駆けつけた住民や支援者らの厳しい抗議で、防衛局は米軍ヘリパッド建設に向けたこの日の作業を断念せざるを得なかったが、翌日は倍数の職員に、ダンプ二台を動員し、住民との対峙が終日続いた。
三月から六月までは国の天然記念物・ノグチゲラの繁殖期に当たるため工事ができない。そのため何が何でも二月中に工事を進めようと、防衛局はなりふりかまわぬ強硬姿勢だ。

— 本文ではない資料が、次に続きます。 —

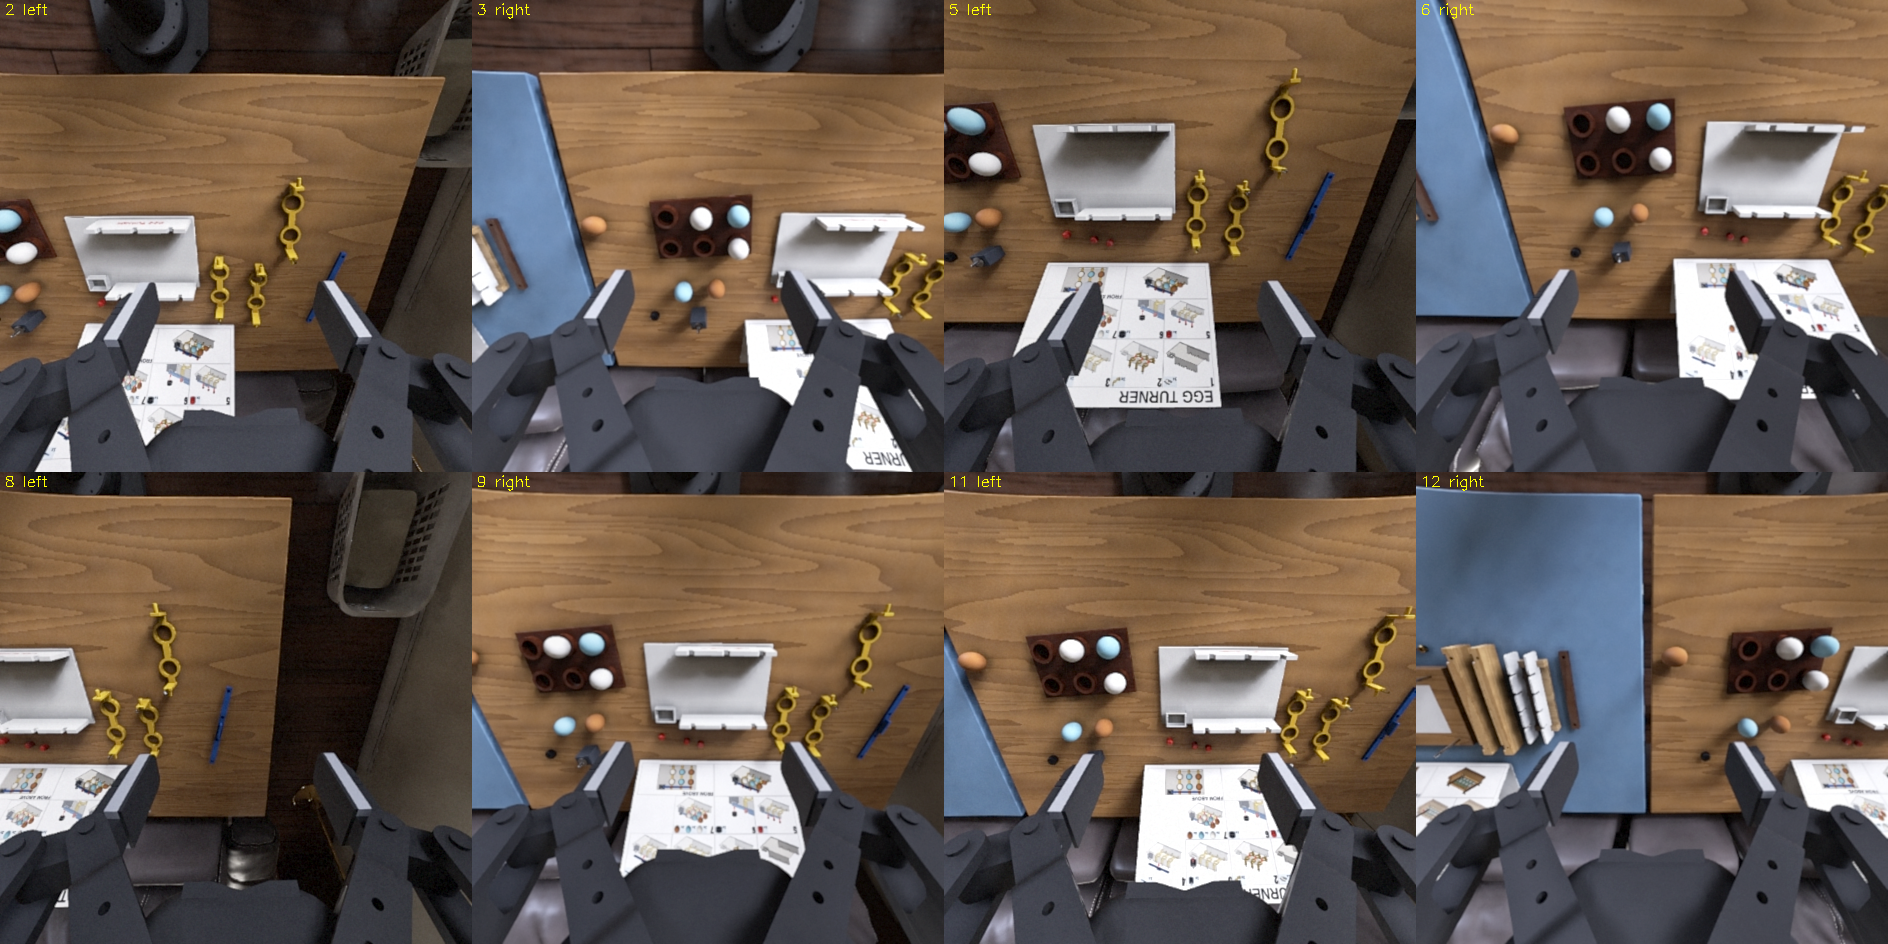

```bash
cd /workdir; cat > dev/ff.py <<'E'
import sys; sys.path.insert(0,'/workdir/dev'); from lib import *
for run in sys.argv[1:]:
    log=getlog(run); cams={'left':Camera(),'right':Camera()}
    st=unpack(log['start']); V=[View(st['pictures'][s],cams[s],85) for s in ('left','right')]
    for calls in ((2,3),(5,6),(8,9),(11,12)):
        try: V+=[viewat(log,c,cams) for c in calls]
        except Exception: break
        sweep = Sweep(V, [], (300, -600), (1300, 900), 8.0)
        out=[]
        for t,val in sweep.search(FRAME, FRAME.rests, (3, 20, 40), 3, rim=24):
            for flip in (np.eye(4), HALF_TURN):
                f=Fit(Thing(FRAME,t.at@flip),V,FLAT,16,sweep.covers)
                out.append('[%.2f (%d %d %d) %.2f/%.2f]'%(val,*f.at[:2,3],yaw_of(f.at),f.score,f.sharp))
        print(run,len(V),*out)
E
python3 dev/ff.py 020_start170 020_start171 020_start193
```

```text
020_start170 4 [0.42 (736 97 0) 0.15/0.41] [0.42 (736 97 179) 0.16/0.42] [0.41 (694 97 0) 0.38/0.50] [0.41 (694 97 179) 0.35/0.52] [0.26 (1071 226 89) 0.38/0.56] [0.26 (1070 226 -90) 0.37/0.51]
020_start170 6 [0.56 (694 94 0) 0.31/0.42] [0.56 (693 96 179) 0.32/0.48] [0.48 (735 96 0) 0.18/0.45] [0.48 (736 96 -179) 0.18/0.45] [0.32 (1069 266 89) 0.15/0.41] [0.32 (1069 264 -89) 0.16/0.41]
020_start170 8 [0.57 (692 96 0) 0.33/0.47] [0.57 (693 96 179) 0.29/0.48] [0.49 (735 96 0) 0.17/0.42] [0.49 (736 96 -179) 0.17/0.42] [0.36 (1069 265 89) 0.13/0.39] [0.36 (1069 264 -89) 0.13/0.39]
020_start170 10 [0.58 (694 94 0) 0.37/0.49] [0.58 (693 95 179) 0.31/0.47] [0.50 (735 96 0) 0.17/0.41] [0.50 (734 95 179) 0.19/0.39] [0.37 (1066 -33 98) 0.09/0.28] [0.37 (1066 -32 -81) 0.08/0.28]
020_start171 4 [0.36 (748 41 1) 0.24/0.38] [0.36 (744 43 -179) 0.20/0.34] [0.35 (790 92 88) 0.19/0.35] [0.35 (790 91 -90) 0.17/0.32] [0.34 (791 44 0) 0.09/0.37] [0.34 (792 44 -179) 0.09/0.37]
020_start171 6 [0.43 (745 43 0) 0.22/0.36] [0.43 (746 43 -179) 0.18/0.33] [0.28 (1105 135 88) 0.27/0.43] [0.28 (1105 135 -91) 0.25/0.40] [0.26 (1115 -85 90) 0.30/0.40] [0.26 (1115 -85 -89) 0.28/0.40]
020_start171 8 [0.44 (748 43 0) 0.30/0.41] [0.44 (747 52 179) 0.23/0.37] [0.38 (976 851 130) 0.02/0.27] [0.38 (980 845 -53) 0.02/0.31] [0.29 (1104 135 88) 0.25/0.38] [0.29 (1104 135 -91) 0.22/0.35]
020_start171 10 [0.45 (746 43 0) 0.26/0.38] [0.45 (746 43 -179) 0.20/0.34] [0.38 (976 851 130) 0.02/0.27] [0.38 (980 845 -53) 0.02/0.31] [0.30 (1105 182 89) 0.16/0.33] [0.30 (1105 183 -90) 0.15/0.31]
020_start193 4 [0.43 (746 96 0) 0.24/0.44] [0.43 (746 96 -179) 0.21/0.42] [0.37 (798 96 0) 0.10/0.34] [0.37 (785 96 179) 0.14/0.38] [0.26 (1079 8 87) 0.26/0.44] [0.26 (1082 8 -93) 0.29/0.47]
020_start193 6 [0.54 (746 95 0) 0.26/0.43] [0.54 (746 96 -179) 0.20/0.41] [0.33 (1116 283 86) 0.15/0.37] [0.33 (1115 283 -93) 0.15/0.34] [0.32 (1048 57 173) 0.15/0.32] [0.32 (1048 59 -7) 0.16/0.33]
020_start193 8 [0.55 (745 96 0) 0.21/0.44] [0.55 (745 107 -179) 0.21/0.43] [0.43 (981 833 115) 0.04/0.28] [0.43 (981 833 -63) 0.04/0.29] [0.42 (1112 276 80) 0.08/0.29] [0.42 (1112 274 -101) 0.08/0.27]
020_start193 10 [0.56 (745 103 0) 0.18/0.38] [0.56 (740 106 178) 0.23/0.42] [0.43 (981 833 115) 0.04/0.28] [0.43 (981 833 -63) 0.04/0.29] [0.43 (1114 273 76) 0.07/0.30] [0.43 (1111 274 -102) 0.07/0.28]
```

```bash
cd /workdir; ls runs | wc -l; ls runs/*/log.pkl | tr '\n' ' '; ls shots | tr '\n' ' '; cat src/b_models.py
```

一月二六日には、高江住民の抗議と監視の座り込みを国が「通行妨害」で訴えたスラップ訴訟(大企業や国、自治体など経済的に力のある団体が対抗勢力に対する嫌がらせを主な目的として起こす訴訟)の公判が那覇地裁で行なわれた。その最中、沖縄防衛局は高江の現場に約三〇人の作業員や職員、作業トラックを動員して工事(砂利の搬入)を強行した。年末年始や早朝を狙って作業を強行してくる防衛局に対し、現場では二四時間の監視体制を強いられているが、この日は公判への出席や傍聴のため、住民や支援者の多くが車で三時間以上を要する那覇へと出かけ、現場は手薄になっていた。
裁判の途中で知らせを受けた住民側弁護士は、法廷で工事強行を裁判長に報告し、原告側に座っている防衛局職員に強く抗議。傍聴席からも、「空き巣狙い」のようなやり方に怒りの声が上がった。
裁判所から「対話」を勧告されているにもかかわらず、国は裁判を故意に長引かせて住民を苦しめつつ、現場においては国家権力を使って力で押しつぶそうとする考えのようだが、酒井良介裁判長は、裁判の迅速な進行のために集中審理を提案。裁判長の提案通り、国が「妨害行為」としているものの一つひとつについて審理すれば、国の訴えに正当性がないことが明白になるだろう。
一月一四日に発足した菅直人再改造内閣を『琉球新報』は「『沖縄切り』の表れ」と表現したが、エスカレートする住民への攻撃は、沖縄への「宣戦布告」としか言いようがない。